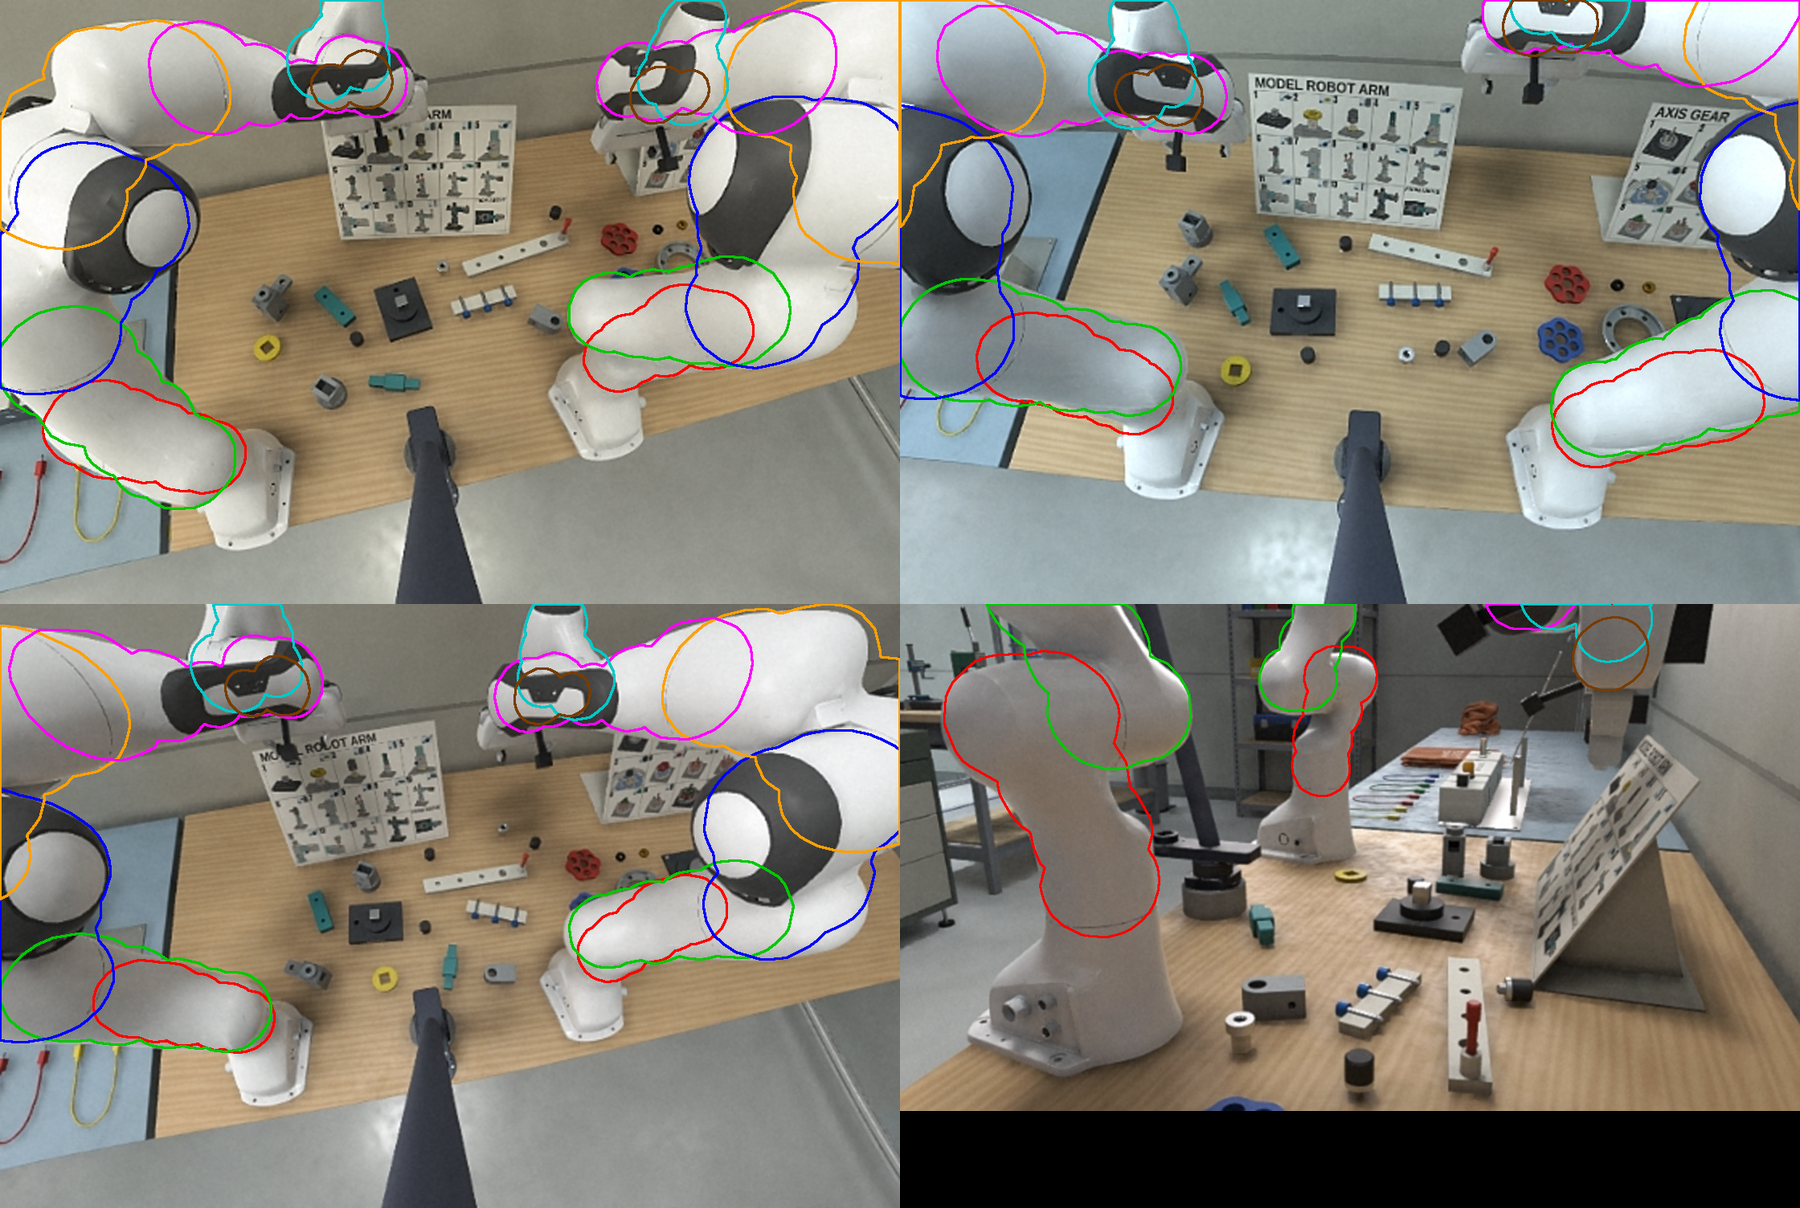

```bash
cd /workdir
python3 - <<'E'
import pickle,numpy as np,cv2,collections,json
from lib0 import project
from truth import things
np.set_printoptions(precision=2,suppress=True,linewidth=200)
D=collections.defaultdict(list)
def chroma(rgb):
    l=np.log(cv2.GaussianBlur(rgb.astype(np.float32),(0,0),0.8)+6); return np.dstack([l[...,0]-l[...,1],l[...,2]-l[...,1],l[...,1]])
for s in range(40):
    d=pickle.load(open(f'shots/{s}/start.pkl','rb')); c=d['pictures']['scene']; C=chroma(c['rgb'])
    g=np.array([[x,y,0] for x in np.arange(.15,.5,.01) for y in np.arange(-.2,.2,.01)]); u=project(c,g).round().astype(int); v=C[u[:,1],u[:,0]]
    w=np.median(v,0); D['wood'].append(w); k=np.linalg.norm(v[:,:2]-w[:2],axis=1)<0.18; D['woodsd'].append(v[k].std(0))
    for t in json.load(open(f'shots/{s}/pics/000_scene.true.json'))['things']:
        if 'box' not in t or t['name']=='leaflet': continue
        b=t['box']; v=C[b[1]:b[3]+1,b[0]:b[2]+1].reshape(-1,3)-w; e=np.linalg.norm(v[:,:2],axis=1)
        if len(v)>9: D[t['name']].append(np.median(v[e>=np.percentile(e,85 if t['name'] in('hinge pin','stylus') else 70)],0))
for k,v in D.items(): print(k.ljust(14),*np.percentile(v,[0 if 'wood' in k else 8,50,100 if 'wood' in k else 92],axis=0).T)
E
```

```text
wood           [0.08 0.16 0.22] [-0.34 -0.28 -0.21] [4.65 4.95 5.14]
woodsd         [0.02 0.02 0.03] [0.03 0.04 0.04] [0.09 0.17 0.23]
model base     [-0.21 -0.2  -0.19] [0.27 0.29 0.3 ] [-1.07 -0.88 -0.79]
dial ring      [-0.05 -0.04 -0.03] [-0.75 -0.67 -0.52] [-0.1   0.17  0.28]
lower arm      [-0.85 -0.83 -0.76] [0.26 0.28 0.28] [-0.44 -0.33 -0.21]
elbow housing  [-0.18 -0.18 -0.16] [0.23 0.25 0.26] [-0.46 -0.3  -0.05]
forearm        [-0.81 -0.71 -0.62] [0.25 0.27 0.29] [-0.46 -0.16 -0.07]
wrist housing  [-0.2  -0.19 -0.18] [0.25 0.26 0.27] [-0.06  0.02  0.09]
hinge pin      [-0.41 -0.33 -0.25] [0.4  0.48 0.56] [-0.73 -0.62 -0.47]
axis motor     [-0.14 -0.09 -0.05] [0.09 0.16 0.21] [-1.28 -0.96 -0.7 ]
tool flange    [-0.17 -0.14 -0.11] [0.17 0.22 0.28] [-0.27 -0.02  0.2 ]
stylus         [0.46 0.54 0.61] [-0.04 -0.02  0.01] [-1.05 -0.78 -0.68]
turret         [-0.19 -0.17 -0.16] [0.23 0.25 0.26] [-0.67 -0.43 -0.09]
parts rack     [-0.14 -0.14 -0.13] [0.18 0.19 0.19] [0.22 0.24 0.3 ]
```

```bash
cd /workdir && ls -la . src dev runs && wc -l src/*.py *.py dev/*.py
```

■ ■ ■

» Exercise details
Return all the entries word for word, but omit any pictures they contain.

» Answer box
```bash
cd /workdir
python3 - <<'E'
import pickle,numpy as np,cv2,collections,json
from lib0 import project
from truth import things
np.set_printoptions(precision=2,suppress=True,linewidth=200)
D=collections.defaultdict(list)
def chroma(rgb):
    l=np.log(cv2.GaussianBlur(rgb.astype(np.float32),(0,0),0.8)+6); return np.dstack([l[...,0]-l[...,1],l[...,2]-l[...,1],l[...,1]])
for s in range(40):
    d=pickle.load(open(f'shots/{s}/start.pkl','rb')); c=d['pictures']['scene']; C=chroma(c['rgb'])
    g=np.array([[x,y,0] for x in np.arange(.15,.5,.01) for y in np.arange(-.2,.2,.01)]); u=project(c,g).round().astype(int); v=C[u[:,1],u[:,0]]
    w=np.median(v,0); D['wood'].append(w); k=np.linalg.norm(v[:,:2]-w[:2],axis=1)<0.18; D['woodsd'].append(v[k].std(0))
    for t in json.load(open(f'shots/{s}/pics/000_scene.true.json'))['things']:
        if 'box' not in t or t['name']=='leaflet': continue
        b=t['box']; v=C[b[1]:b[3]+1,b[0]:b[2]+1].reshape(-1,3)-w; e=np.linalg.norm(v[:,:2],axis=1)
        if len(v)>9: D[t['name']].append(np.median(v[e>=np.percentile(e,85 if t['name'] in('hinge pin','stylus') else 70)],0))
for k,v in D.items(): print(k.ljust(14),*np.percentile(v,[0 if 'wood' in k else 8,50,100 if 'wood' in k else 92],axis=0).T)
E
```

```text
wood           [0.08 0.16 0.22] [-0.34 -0.28 -0.21] [4.65 4.95 5.14]
woodsd         [0.02 0.02 0.03] [0.03 0.04 0.04] [0.09 0.17 0.23]
model base     [-0.21 -0.2  -0.19] [0.27 0.29 0.3 ] [-1.07 -0.88 -0.79]
dial ring      [-0.05 -0.04 -0.03] [-0.75 -0.67 -0.52] [-0.1   0.17  0.28]
lower arm      [-0.85 -0.83 -0.76] [0.26 0.28 0.28] [-0.44 -0.33 -0.21]
elbow housing  [-0.18 -0.18 -0.16] [0.23 0.25 0.26] [-0.46 -0.3  -0.05]
forearm        [-0.81 -0.71 -0.62] [0.25 0.27 0.29] [-0.46 -0.16 -0.07]
wrist housing  [-0.2  -0.19 -0.18] [0.25 0.26 0.27] [-0.06  0.02  0.09]
hinge pin      [-0.41 -0.33 -0.25] [0.4  0.48 0.56] [-0.73 -0.62 -0.47]
axis motor     [-0.14 -0.09 -0.05] [0.09 0.16 0.21] [-1.28 -0.96 -0.7 ]
tool flange    [-0.17 -0.14 -0.11] [0.17 0.22 0.28] [-0.27 -0.02  0.2 ]
stylus         [0.46 0.54 0.61] [-0.04 -0.02  0.01] [-1.05 -0.78 -0.68]
turret         [-0.19 -0.17 -0.16] [0.23 0.25 0.26] [-0.67 -0.43 -0.09]
parts rack     [-0.14 -0.14 -0.13] [0.18 0.19 0.19] [0.22 0.24 0.3 ]
```

```bash
cd /workdir && ls -la . src dev runs && wc -l src/*.py *.py dev/*.py
```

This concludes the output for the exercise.